Todos estos pensamientos sombríos se presentaban por primera vez a su imaginación afiebrada. Pero quizá había tiempo de enmendarse y de correr con una palabra de arrepentimiento al hogar enlutado. Con su propio esfuerzo y con el crédito heredado de su progenitor, hombre integérrimo que dejaba tras sí una memoria intachable, podía levantar de nuevo el almacén de la calle de «La Atarazana». Sus ambiciones patrióticas, ¿no eran después de todo sino vanas quimeras que sólo habían conquistado el fervor de un grupo de elegidos? ¿Cuál es el premio que los hombres reservan a sus grandes redentores? Tras cada cruzada por el bien ajeno, ¿ no hay siempre una higuera maldita que se niega a dar frutos o que se cubre de hojas venenosas? ¿ La historia no le había enseñado esas verdades amargas que en la vida de todos los grandes hombres suelen aparecer como experiencias cotidianas? Aquella carta, recibida en el destierro, era como un acta de acusación para el iluso. El mismo hecho de que su madre y sus hermanas no hubieran allí insinuado siquiera una palabra de desaprobación a su actitud, un reproche a su alejamiento y a su abandono, hacía la misiva más punzante y más dura. Esa designación verdaderamente cristiana, esa ternura infinita que no osaba traducirse en recriminaciones y que se desgranaba como una mazorca de perdón en la carta todavía húmeda, merecían una respuesta capaz de llevar el consuelo, a aquellas almas injustamente heridas. Las espinas de esas vacilaciones atravesaron durante algunos días el corazón de Duarte. ¿Qué hombre, por extraordinario que fuese, no las hubiera también sentido? Piénsese sólo en la fuerza inconcebible que tuvo que alcanzar esa tempestad en el pecho amoroso de este visionario que parecía nacido para sentir los golpes más débiles en su naturaleza apasionada. Por espacio de algunas semanas Duarte permanece anonadado. Pero su patriotismo, purificado por el dolor, sale de aquella prueba más fuerte, más cristalino, más poderoso. Lector asiduo de la Biblia, en cuyas páginas descansa todas las noches su pensamiento que se apoya en la fe como la yedra en el muro, recuerda aquel pasaje donde uno de los Evangelistas refiere que Jesús, devuelto a su patria después del destierro de Egipto. desaparece inesperadamente de su casa y al ser hallado por su madre que lo ha buscado con ansiedad durante varios días, entabla con ella este diálogo:

-¿Por qué lo has hecho así con nosotros? Mira que tu padre y yo, angustiados, te buscábamos.

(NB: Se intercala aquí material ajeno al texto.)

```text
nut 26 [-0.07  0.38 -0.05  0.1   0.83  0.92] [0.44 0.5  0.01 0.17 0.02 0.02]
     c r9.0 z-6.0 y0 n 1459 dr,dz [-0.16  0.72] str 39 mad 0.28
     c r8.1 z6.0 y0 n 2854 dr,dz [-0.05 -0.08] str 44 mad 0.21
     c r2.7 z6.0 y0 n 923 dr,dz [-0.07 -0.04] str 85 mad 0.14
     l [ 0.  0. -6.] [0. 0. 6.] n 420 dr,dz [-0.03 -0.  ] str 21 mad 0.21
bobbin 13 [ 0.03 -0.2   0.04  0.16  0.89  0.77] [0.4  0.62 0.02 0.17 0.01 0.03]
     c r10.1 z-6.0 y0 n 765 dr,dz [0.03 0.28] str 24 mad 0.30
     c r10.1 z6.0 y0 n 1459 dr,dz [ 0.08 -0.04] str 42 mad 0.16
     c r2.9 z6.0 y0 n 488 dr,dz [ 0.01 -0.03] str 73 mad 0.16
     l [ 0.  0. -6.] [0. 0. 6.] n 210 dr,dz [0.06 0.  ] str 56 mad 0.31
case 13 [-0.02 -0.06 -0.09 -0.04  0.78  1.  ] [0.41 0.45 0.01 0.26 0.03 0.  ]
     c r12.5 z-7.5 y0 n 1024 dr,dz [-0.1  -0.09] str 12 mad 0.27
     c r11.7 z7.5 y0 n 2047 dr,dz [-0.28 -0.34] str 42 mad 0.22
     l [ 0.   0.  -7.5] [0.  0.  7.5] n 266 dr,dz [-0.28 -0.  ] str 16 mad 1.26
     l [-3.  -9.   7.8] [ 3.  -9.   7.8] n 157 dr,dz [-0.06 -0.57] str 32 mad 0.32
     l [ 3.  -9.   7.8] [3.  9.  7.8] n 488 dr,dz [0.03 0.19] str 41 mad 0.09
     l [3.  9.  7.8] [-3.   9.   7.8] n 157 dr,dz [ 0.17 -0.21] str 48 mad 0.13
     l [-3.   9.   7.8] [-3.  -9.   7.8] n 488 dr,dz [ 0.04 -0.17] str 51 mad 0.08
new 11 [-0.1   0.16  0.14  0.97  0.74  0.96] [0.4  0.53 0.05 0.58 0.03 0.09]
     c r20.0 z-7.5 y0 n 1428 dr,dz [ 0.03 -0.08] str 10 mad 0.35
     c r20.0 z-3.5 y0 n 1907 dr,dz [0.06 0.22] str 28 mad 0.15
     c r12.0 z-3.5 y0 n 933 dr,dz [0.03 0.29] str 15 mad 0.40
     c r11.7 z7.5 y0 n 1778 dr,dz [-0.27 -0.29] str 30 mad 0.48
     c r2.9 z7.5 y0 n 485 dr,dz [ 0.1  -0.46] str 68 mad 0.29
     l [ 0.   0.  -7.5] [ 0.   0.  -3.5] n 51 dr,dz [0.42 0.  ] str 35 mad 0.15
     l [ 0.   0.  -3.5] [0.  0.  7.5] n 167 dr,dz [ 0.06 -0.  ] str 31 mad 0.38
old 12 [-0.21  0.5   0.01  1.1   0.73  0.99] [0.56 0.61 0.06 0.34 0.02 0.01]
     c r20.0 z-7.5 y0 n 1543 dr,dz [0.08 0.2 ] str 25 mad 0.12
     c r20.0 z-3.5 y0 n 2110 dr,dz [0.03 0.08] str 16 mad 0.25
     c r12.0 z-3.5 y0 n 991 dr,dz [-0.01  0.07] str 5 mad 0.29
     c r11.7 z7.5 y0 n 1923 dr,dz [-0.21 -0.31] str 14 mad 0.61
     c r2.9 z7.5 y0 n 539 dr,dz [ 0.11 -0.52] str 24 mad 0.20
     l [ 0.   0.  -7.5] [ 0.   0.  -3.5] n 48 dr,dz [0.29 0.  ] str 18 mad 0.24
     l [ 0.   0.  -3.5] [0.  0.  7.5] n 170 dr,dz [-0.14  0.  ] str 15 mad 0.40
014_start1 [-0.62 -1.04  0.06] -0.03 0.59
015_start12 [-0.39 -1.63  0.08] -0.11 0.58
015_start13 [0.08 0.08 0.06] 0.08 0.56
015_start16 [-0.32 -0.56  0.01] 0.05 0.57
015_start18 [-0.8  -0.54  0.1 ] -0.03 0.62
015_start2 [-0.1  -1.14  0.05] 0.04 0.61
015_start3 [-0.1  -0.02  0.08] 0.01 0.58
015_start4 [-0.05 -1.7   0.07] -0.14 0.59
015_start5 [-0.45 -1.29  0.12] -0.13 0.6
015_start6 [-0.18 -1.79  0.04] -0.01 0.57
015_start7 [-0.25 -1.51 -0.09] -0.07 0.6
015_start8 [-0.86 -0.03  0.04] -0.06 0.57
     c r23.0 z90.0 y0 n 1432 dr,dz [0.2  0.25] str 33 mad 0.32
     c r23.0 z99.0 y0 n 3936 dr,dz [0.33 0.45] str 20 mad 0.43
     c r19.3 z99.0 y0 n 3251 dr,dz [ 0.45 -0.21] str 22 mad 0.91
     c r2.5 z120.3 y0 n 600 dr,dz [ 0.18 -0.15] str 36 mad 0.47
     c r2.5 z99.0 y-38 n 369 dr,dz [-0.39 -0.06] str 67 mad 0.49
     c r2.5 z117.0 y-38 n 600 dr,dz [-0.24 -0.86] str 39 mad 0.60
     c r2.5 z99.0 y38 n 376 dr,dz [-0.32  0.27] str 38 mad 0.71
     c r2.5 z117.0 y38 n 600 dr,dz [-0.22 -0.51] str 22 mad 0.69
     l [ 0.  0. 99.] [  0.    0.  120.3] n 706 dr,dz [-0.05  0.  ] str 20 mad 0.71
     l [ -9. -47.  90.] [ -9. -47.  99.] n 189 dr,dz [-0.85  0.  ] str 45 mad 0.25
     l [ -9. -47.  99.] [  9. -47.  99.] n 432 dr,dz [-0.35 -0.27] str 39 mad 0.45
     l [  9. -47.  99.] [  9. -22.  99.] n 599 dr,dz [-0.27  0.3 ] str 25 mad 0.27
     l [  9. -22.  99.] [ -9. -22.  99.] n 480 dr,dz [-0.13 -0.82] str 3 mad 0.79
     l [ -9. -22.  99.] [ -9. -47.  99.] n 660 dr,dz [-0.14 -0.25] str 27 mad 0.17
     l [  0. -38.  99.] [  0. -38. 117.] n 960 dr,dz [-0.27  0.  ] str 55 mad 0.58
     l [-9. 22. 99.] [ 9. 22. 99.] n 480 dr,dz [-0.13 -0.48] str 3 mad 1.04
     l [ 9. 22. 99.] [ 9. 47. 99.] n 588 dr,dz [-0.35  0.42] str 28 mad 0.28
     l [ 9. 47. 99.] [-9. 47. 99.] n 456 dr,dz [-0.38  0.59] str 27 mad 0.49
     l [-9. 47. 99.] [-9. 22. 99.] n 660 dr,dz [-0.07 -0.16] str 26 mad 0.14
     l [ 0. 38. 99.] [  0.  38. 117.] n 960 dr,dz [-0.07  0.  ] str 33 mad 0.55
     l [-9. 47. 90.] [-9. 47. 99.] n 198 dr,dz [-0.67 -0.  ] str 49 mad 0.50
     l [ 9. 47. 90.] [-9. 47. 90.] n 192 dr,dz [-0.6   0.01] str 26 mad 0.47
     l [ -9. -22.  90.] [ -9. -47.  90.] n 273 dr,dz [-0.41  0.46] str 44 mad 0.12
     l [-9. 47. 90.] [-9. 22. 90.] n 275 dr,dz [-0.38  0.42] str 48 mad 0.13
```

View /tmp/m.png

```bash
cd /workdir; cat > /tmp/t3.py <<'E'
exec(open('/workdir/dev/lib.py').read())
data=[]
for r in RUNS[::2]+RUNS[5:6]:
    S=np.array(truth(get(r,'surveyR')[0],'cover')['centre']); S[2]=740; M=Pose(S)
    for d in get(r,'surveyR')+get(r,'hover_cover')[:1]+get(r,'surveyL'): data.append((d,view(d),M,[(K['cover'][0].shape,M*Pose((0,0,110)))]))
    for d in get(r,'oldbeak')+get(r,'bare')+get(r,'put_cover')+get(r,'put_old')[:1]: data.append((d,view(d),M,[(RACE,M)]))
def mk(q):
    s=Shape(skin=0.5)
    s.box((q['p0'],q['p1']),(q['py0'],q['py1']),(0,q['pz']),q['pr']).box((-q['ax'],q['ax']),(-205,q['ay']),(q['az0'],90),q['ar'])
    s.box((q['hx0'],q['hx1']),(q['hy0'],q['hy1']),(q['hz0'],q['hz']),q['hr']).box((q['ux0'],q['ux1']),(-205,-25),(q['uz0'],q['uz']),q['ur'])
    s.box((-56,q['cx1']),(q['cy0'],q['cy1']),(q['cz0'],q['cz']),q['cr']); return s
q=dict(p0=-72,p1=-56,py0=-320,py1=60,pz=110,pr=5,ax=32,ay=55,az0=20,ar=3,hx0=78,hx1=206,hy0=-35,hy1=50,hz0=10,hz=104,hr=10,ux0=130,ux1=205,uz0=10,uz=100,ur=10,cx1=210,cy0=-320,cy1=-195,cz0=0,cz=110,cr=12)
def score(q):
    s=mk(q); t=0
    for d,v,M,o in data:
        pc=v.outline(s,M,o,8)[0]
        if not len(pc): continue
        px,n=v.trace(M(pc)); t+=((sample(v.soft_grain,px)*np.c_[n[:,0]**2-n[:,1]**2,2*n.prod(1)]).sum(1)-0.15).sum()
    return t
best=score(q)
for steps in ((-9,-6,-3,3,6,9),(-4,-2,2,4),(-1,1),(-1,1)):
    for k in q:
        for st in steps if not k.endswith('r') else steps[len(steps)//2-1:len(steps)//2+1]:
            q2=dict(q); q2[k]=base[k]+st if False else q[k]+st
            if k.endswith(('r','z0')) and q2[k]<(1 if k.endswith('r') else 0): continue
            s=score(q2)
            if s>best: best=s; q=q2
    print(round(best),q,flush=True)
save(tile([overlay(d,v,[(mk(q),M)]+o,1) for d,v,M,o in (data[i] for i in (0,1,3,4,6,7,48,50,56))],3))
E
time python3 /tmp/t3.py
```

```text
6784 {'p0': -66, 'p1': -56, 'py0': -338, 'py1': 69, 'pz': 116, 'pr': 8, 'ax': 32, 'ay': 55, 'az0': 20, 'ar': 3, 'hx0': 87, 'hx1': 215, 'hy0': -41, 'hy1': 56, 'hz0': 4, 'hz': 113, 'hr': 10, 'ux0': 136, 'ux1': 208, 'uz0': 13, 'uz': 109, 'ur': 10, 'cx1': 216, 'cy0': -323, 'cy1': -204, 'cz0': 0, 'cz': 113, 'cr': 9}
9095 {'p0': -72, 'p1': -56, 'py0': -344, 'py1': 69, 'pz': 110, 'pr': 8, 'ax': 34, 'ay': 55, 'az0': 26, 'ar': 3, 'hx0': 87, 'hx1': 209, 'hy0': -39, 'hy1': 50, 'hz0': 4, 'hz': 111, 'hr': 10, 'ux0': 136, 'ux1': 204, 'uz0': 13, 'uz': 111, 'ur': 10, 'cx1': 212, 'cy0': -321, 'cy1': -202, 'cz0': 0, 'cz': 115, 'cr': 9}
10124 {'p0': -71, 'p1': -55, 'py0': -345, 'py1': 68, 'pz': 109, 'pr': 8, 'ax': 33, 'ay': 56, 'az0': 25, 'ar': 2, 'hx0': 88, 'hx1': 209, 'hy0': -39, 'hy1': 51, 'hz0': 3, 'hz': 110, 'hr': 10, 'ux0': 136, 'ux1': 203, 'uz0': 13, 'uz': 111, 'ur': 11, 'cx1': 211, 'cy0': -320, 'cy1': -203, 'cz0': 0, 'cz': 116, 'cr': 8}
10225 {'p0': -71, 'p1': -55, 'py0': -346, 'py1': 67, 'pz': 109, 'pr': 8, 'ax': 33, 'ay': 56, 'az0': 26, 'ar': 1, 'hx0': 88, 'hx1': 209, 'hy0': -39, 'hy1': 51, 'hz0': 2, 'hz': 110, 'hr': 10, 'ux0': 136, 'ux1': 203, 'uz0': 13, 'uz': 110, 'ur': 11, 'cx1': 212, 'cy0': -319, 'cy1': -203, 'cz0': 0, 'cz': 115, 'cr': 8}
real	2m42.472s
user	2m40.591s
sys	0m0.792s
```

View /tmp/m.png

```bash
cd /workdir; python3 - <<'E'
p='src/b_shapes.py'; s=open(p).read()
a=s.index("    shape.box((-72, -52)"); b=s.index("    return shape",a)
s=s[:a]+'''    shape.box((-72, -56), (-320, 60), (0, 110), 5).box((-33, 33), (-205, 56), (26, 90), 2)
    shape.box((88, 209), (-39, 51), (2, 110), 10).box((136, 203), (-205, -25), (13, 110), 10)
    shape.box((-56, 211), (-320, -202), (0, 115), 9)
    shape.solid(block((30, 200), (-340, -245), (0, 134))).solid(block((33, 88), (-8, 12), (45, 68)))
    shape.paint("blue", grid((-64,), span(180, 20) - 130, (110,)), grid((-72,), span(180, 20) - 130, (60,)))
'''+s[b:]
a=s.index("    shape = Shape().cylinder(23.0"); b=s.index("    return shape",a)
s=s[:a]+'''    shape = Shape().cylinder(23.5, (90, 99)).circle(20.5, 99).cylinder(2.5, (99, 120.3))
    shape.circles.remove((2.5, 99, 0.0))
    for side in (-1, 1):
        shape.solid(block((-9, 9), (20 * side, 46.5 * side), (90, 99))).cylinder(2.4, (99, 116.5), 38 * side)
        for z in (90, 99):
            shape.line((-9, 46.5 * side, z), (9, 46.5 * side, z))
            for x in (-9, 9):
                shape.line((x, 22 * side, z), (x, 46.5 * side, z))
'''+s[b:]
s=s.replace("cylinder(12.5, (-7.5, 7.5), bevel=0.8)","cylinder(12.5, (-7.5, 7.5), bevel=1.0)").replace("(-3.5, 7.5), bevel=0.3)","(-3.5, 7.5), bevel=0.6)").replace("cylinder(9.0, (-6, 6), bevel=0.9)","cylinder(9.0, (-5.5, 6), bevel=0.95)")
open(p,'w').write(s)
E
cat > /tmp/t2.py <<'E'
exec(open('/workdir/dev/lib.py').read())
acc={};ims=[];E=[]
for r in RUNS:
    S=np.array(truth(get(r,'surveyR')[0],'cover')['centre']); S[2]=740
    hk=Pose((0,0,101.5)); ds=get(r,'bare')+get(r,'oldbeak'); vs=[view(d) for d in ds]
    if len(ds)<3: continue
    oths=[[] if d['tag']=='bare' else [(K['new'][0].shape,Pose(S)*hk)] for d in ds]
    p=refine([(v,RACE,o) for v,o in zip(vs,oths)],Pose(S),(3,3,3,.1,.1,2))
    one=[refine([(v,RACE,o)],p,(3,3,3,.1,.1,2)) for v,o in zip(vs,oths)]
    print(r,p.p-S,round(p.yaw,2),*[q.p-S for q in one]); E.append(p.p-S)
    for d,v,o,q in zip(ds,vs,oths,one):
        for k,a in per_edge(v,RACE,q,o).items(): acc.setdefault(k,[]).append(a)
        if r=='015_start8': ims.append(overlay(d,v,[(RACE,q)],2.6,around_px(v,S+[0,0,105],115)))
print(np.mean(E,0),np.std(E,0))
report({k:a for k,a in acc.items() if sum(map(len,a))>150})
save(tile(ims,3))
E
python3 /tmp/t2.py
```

-¿Por qué me buscabas? No sabías que debo ocuparme en las cosas de mi reino?

También Duarte habrá de dar contestación un día a la de su madre con palabras crueles pero que no serán nunca olvidadas.

El sacrificio

La carta de Duarte llegó a principios del mes de febrero de 1844 a manos de su madre. Toda la familia se reunió aquel día alrededor de la anciana para devorar el primer mensaje que tras largos e interminables meses de ausencia remitía el desterrado. La sorpresa no pudo ser más grande cuando aquellos seres tiernos, a quienes el reciente duelo mantenía con la sensibilidad excitada, recorrieron con ojos empañados por el llanto el documento memorable. El mensaje, lejos de ser un grito de angustia y de venir lleno de lágrimas, no hablaba más que de la patria y de la necesidad de redimirla aun a costa de los sacrificios más heroicos. Allí no asomaba en ningún renglón el alma del hijo ya huérfano, sino la del patriota ejemplar y la del óptimo ciudadano. La única alusión al desaparecido se concretaba a mencionar su «crédito ilimitado» y sus «conocimientos en el ramo de la marina» para que el sacrificio exigido no cerrara la puerta a la esperanza y no apareciera a primera vista como un acto terriblemente oneroso. Doña Manuela Diez viuda de Duarte volvió a leer la carta con emoción mal contenida: «El único medio que encuentro para reunirme con ustedes es el de independizar la patria; y para conseguirlo se necesitan recursos, recursos supremos. Es necesario que ustedes, de mancomún conmigo, y nuestro hermano Vicente, ofrenden en aras de la patria lo que a costa del amor y trabajo de nuestro padre hemos heredado. Independizada la patria, puedo hacerme cargo del almacén, y, a más, heredero del ilimitado crédito de nuestro padre, y de sus conocimientos en el ramo de la marina, nuestros negocios mejorarán y no tendremos por qué arrepentimos de habernos mostrado dignos hijos de la patria.» La infeliz anciana se estremeció ante la magnitud del sacrificio propuesto por el hijo soñador cuyas locuras patrióticas habían precipitado la muerte del padre, y sumido el hogar común en congojas y en tribulaciones. ¿Qué clase de alma era la de este hijo sublime, pero incorregiblemente romántico, que se mostraba impávido ante la muerte e inexorable ante los más grandes dolores?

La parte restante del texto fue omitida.